Kultwerk #2: Melody Nelson

Vor 40 Jahren erschien Serge Gainsbourgs Meisterwerk «Histoire de Melody Nelson».

Das Kultalbum wird nach 40 Jahren neu veröffentlicht.

In dieser Rubrik stellen wir jeweils ein Kultwerk vor, das in keiner Sammlung fehlen sollte.

Als Serge Gainsbourg 1968 den Film «Slogan» drehte, stand ihm eine bedeutend jüngere Schauspielerin zur Seite: Jane Birkin. Neckisch, englisch, verführerisch. Die beiden wurden ein Liebespaar und vertonten lässig ihre Lust: Die Singles «Je t’aime … moi non plus» und «69 Année érotique» sorgten noch immer für Schlagzeilen, als Gainsbourg bereits den nächsten Coup vor Augen hatte: ein Konzeptalbum, das an Nabokovs «Lolita» – einen seiner Lieblingsromane – angelehnt war.

1971 setzte er seine Idee in Musik um und schrieb «Histoire de Melody Nelson»: In sieben Liedern (und insgesamt 27 Minuten) schildert Gainsbourg darin, wie ein alternder Franzose in seinem Rolls-Royce eine minderjährige, britische Velofahrerin anfährt. Sie fällt runter, ihr Röckchen hoch – und er verfällt ihr. Mit sonorer Stimme erzählt Gainsbourg den Beginn einer fatalen Affäre. Schlagzeug und Bass liefern dazu trockenen Funk, eine Gitarre verliert sich in psychedelischen Soli und ein Streicherensemble deutet bedrohlich an, dass diese Geschichte kein gutes Ende nehmen dürfte.

Jane Birkin schlüpft in die Rolle von Melody Nelson, mimt auf dem Plattencover eine rothaarige Lolita und haucht im Studio kaum mehr als ihr Pseudonym ins Mikrofon. Den Rest besorgt Gainsbourg, der sie zu sanftem Easy Listening umgarnt, mit ihr verliebt Walzer tanzt und ihr in einem Stundenhotel zu treibenden Rhythmen die Unschuld nimmt.

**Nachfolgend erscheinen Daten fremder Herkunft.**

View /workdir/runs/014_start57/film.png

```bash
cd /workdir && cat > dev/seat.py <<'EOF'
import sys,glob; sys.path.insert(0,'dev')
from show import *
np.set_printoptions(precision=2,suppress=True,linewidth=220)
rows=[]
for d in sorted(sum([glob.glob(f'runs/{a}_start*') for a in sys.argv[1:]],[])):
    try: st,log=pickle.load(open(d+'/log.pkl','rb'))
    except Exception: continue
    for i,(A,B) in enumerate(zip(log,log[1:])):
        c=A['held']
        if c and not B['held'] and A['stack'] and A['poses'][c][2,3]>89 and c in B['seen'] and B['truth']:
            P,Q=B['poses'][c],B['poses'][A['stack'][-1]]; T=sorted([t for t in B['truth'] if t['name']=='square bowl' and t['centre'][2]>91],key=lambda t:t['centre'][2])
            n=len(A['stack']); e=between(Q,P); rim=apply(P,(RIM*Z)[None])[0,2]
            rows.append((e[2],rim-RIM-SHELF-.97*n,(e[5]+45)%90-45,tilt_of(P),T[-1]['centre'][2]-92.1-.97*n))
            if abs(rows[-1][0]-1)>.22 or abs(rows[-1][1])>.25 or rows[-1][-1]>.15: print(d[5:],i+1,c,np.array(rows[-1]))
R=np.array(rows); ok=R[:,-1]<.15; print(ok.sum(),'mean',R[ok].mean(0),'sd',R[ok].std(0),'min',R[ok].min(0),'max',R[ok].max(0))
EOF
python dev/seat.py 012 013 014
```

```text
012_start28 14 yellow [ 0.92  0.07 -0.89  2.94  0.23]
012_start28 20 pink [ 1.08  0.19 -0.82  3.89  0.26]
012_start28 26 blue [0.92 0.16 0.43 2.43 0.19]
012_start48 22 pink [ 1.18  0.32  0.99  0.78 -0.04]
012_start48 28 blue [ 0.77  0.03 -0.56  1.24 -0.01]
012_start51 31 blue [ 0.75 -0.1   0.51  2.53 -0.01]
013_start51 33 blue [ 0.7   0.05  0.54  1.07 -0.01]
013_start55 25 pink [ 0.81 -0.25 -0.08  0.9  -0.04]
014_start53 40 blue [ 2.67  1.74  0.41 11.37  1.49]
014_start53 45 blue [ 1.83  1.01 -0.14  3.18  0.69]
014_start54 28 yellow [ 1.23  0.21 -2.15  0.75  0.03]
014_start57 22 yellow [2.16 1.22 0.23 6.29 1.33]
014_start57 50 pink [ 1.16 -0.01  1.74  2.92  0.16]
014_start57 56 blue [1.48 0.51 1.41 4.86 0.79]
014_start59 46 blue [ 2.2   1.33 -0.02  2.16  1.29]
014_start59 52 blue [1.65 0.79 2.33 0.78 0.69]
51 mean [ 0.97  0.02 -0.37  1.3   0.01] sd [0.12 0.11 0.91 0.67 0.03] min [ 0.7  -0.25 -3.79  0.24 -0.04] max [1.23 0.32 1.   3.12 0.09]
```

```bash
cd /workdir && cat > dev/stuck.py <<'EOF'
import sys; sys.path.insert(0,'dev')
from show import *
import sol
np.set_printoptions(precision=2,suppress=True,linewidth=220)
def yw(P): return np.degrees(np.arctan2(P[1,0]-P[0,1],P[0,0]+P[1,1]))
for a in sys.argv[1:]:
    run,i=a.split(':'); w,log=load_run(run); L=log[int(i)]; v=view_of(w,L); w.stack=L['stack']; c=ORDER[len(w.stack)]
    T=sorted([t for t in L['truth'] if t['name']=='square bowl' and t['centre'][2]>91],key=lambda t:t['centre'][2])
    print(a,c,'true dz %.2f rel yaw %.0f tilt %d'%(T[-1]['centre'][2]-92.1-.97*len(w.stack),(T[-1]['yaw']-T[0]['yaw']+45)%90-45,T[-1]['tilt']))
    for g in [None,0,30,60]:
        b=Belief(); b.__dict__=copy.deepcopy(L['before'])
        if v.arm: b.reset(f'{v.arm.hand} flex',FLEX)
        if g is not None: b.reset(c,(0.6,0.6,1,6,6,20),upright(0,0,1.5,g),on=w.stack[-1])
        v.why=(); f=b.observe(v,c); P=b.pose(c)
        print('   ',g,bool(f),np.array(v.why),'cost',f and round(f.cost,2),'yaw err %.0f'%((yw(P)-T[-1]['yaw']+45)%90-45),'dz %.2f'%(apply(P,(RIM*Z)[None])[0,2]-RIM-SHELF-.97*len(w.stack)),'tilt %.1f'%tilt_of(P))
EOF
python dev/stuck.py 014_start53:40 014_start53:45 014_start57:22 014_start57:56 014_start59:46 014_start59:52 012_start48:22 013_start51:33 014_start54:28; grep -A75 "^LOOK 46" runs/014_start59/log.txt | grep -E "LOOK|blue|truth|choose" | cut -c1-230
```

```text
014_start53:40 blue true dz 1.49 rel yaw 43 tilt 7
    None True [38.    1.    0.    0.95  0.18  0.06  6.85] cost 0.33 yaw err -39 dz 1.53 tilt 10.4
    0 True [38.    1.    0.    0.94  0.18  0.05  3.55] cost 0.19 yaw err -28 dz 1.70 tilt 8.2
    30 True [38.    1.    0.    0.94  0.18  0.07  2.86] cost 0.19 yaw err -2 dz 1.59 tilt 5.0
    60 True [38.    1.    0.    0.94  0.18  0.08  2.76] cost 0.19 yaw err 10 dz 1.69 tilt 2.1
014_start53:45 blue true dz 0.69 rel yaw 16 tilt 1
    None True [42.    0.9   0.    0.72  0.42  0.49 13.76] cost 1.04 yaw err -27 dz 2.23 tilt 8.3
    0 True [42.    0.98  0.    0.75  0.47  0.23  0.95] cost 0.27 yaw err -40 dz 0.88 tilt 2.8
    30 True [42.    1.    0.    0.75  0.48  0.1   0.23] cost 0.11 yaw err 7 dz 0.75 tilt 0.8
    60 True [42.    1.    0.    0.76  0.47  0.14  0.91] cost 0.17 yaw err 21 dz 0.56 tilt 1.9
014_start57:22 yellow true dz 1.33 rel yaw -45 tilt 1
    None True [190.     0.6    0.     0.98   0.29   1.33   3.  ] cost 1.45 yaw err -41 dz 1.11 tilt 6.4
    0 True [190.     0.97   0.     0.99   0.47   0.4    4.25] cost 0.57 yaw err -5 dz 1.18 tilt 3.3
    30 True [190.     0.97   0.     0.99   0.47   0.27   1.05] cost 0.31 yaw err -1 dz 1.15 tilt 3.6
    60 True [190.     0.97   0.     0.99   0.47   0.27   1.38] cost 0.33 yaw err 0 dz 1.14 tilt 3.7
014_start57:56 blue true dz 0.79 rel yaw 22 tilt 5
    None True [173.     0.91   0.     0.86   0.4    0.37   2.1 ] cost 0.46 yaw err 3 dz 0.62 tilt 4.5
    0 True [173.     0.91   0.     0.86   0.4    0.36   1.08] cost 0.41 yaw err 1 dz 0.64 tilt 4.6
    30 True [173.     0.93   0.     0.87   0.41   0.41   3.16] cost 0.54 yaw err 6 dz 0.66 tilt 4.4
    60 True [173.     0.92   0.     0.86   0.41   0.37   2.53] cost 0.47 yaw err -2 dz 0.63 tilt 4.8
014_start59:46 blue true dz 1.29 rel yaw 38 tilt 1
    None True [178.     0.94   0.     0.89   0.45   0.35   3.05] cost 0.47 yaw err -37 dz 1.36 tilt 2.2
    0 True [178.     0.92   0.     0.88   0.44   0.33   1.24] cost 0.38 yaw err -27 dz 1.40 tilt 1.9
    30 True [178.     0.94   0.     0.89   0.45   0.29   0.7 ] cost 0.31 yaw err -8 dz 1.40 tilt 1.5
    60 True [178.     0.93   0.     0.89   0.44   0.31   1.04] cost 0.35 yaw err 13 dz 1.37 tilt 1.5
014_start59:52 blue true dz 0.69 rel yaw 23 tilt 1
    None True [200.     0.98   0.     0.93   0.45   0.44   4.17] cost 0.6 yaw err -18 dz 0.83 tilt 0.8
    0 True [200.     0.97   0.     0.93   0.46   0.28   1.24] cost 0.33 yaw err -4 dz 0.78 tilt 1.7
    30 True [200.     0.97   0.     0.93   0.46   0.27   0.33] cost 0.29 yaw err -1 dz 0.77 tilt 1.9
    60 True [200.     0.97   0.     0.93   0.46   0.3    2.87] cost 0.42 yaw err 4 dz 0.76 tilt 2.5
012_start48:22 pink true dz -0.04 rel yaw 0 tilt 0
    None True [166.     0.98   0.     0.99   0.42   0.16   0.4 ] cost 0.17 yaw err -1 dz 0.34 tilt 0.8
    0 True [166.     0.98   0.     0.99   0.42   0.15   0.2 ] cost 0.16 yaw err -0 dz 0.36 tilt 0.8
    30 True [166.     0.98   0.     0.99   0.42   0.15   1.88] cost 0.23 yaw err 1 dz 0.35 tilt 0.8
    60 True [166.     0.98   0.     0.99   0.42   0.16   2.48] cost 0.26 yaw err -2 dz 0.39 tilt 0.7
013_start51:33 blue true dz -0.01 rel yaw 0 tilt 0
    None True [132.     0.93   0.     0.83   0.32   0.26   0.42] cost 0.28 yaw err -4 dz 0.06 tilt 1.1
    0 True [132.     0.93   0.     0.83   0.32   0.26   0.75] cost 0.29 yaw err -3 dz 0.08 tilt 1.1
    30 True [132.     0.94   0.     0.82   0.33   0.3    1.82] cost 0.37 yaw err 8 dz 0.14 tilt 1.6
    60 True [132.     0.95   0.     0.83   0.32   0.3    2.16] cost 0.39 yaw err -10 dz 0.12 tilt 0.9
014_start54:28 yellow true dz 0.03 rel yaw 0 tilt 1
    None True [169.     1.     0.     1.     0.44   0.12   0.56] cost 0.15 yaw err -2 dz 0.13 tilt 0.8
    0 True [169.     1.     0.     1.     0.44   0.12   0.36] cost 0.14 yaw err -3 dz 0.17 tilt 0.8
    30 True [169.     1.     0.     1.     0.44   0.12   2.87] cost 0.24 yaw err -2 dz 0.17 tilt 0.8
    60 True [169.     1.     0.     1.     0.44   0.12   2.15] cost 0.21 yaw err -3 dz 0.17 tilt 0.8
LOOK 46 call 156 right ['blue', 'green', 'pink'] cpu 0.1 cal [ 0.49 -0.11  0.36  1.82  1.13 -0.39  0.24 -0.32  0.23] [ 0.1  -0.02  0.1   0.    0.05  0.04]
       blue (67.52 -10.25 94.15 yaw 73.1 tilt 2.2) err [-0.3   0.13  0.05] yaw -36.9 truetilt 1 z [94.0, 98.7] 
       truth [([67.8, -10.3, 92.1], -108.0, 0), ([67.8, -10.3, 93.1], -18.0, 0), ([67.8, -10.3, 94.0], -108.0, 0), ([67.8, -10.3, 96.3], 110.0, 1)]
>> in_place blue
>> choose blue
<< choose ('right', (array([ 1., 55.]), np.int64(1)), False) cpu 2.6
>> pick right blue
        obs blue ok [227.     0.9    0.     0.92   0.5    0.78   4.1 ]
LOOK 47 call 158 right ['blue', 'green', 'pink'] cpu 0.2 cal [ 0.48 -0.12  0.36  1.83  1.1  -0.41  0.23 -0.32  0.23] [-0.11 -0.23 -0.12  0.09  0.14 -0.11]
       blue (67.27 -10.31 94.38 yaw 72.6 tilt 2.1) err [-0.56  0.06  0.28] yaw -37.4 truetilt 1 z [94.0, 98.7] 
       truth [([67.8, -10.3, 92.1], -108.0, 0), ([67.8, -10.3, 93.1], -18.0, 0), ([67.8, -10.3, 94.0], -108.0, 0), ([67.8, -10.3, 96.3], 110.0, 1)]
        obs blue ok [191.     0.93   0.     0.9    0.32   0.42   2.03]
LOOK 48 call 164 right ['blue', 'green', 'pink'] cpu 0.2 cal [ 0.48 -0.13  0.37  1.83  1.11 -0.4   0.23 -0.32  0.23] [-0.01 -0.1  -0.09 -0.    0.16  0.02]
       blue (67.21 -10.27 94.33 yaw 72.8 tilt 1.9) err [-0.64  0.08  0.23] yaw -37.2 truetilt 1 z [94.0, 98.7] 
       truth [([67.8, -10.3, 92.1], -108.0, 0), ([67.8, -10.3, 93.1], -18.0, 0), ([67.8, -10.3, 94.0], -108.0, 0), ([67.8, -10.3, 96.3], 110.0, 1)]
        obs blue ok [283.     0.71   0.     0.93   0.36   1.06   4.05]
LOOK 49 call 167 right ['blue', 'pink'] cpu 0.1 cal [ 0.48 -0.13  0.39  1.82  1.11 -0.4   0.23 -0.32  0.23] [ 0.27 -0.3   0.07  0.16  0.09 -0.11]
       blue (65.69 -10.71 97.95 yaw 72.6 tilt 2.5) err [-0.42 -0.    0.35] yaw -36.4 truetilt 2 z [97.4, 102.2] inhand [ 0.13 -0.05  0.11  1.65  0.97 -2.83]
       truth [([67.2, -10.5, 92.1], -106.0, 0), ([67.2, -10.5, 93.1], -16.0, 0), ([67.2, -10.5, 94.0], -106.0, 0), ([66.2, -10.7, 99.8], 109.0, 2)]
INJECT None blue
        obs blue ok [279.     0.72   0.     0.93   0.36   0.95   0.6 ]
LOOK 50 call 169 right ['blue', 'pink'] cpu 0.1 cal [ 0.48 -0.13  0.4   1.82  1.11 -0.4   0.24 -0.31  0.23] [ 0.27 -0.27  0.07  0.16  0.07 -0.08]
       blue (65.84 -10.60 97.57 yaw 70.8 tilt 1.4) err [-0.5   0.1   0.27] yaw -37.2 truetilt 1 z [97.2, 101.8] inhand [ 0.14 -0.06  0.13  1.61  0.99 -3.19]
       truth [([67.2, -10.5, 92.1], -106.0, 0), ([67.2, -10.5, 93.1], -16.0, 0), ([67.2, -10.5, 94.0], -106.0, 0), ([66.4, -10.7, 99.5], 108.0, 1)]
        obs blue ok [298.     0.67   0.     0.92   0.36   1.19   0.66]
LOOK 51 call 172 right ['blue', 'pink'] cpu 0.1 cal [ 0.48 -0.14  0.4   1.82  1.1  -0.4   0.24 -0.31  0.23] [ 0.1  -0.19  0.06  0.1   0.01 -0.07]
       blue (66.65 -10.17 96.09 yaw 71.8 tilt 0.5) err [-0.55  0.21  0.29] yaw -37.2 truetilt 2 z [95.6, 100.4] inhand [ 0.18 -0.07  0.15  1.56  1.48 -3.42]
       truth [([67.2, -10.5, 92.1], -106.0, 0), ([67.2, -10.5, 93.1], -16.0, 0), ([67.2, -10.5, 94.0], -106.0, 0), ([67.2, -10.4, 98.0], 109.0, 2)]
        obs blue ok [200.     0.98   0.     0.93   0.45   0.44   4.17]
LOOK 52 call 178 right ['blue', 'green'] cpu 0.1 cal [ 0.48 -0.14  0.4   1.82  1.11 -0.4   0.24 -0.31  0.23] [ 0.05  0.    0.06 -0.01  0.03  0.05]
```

Als Melody, vom Heimweh geplagt, nach England zurückkehrt, schwört ihr obsessiver Liebhaber in seiner Verzweiflung einen «Cargo culte» herauf – und richtet grösstes Unheil an: Das Flugzeug stürzt ab, Melody in den Tod. Zurück bleibt ein gebrochener Mann, der nichts mehr zu verlieren hat – und keinen Gott, an den er glauben kann.

Die dunkle Botschaft und die irritierenden Arrangements schreckten 1971 die Masse ab. Sylvie Simmons schreibt in ihrer Gainsbourg-Biografie, dass unmittelbar nach der Veröffentlichung gerade mal 15 000 Exemplare über die Ladentische wanderten. Nur ein kleiner Kreis schätzte damals diese «musikalische Literatur», wie es Schauspielerin Isabelle Adjani nannte.Heute wissen wir: «Melody Nelson» ist ein zeitloses Album, das noch immer nachhallt: Das französische Easy-Listening-Duo «Air» liess sich ebenso davon inspirieren wie der amerikanische Songwriter Beck Hansen, der von «einer der grandiosesten ­Verbindungen von Rockband und Orchester» spricht.

Wem die fatale Affäre bisher entgangen ist: Zum 40-Jahr-Jubiläum wird «Histoire de Melody Nelson» mit reichlich Bonusmaterial neu veröffentlicht.

 

Gainsbourg & Birkin

Serge Gainsbourg (1928) und Jane Birkin (1946) lebten von 1969 bis 1980 zusammen. Aus ihrer Beziehung ging nicht nur Musik, sondern auch ein Kind hervor: Charlotte, die wie ihre Mutter Schauspielerin und Sängerin ist. Jane Birkin tritt am Sonntag, 6.11. (18 Uhr) in Riehen auf. In der Fondation Beyeler singt sie – begleitet von vier japanischen Musikern – Gainsbourg-Chansons.